The weekend proved these concerns unwarranted. Based on an informal survey of a number of participants, there seemed to be resounding support for the change. Many winery representatives I spoke with gave a consistent description – “less frenzied” – and noted that they were better able to talk with attendees about their wines. While some noted that they might be inclined to have additional help for the event next year, most seemed to enjoy the slightly shortened day and the opportunity to enjoy Seattle Saturday evening.
Consumers seemed to enjoy the change as well. Many took advantage of the two-day package, using the days in a variety of fashions: one to explore whites and one to explore reds; one to explore old favorites and one to explore new wineries etc. With less sense of frenzy, there also seemed to be less over consumption than in some previous years.
While some people I spoke with noted that there seemed to be fewer people at the event this year, ticket sales were actually up considerably, with Sunday the busier of the two days. Overall, the move to a two-day format seemed to be a tremendous success.
In terms of the wines, one of the highlights for me was a series of new rosés from Gramercy, Maison Bleue, Cote Bonneville, and Syncline. For both Gramercy and Maison Bleue, this is the first time either winery has produced a pink wine, and they are outstanding (look for formal reviews in the coming weeks). Overall these wines brought a seriousness and sense of intention, while still retaining great vivacity. Syncline’s sparkling wine was another standout.
As in previous years, I found the Vineyard Tables to be one of the most enjoyable places to spend time. The sixteen vineyards represented were pouring a multitude of wines, allowing for the exploration of site and winemaker style. It was great to see a line three people deep waiting to try wines from Dick Boushey’s vineyards.
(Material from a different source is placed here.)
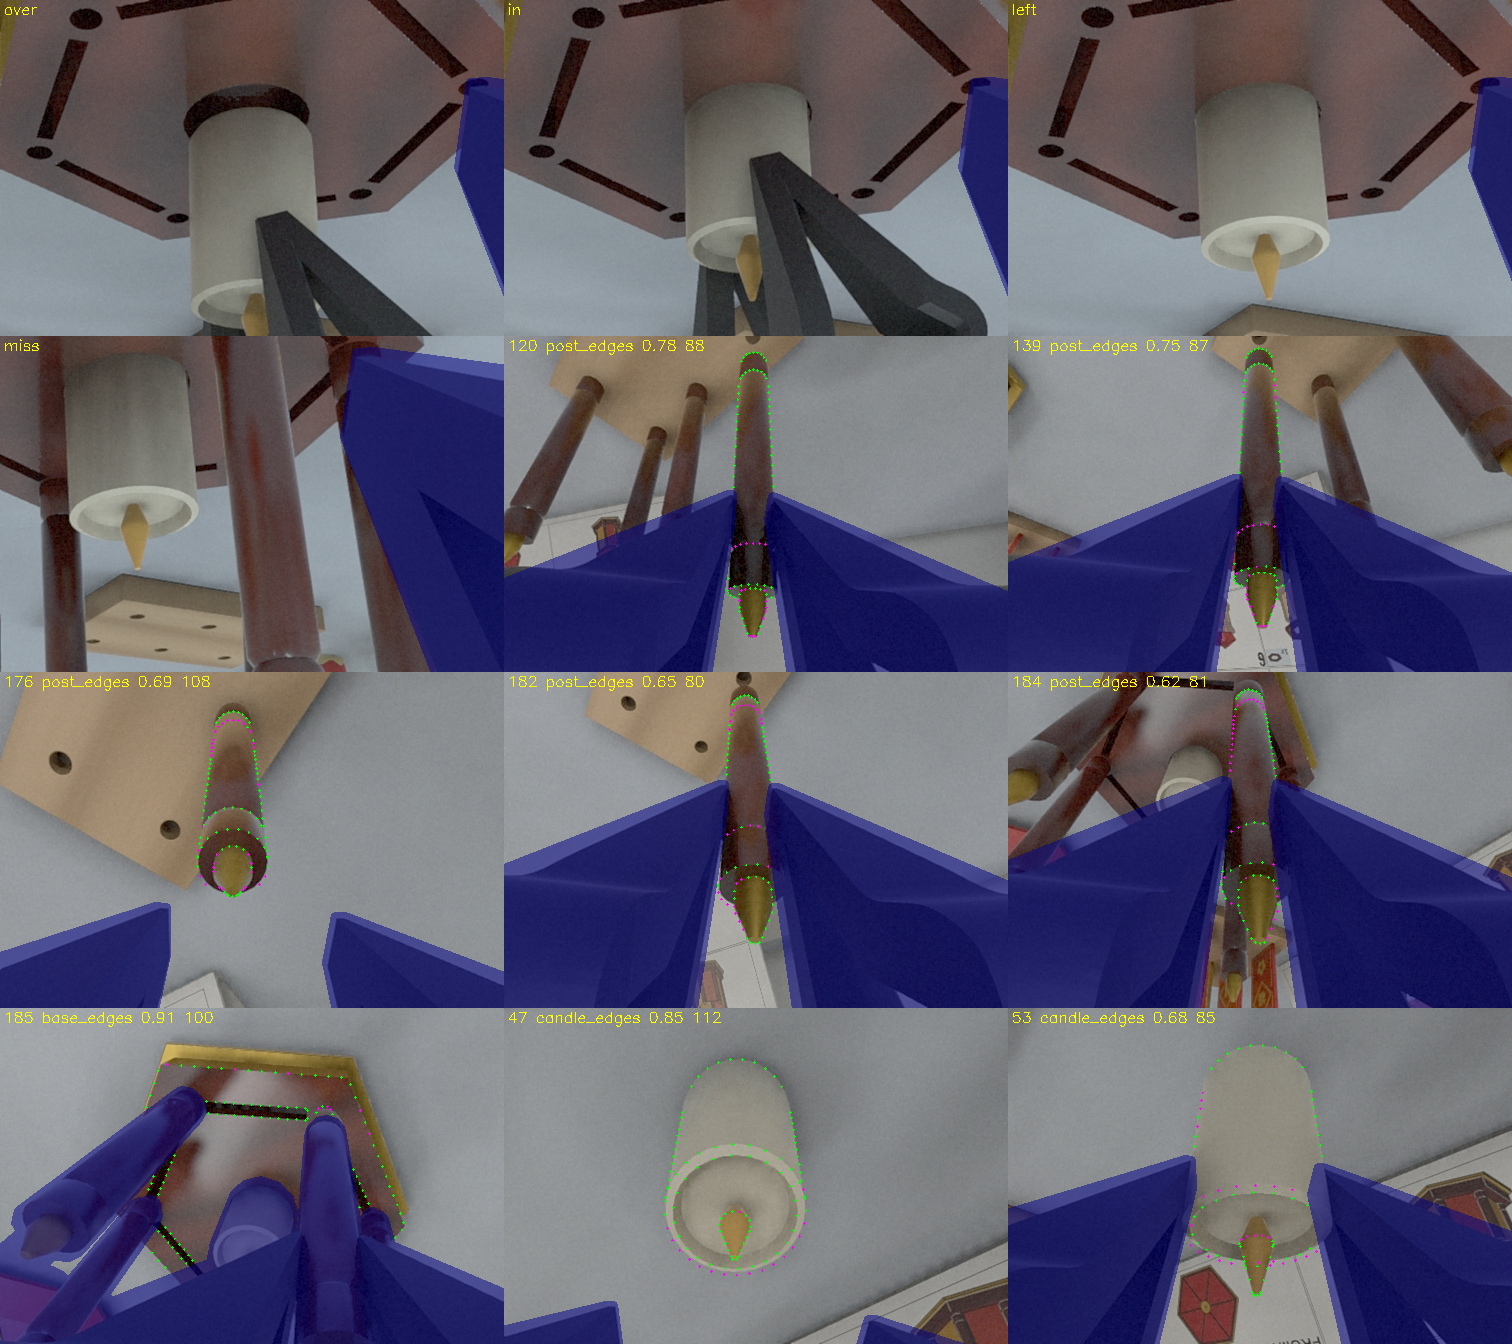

I also thought the seminars were a high note. I had the pleasure of participating in a discussion on Saturday of how Washington wines compete and provide value across the price spectrum. The message seemed to resonate with many of the attendees who participated in the blind tasting. Sunday’s “Celebrated Vintages” seminar was an honor to be part of and, for me, the highlight of the weekend (okay, along with the life-size cutout of Charlie Hoppes).
The only hitch in moving the seminars from Bell Harbor to the site of the Grand Tasting was some background noise while people were setting up the floor downstairs. However, using these spaces also allowed for a considerably larger group of attendees as attested by Sunday’s standing-room-only crowd of 100 people for the “Celebrated Vintages” seminar.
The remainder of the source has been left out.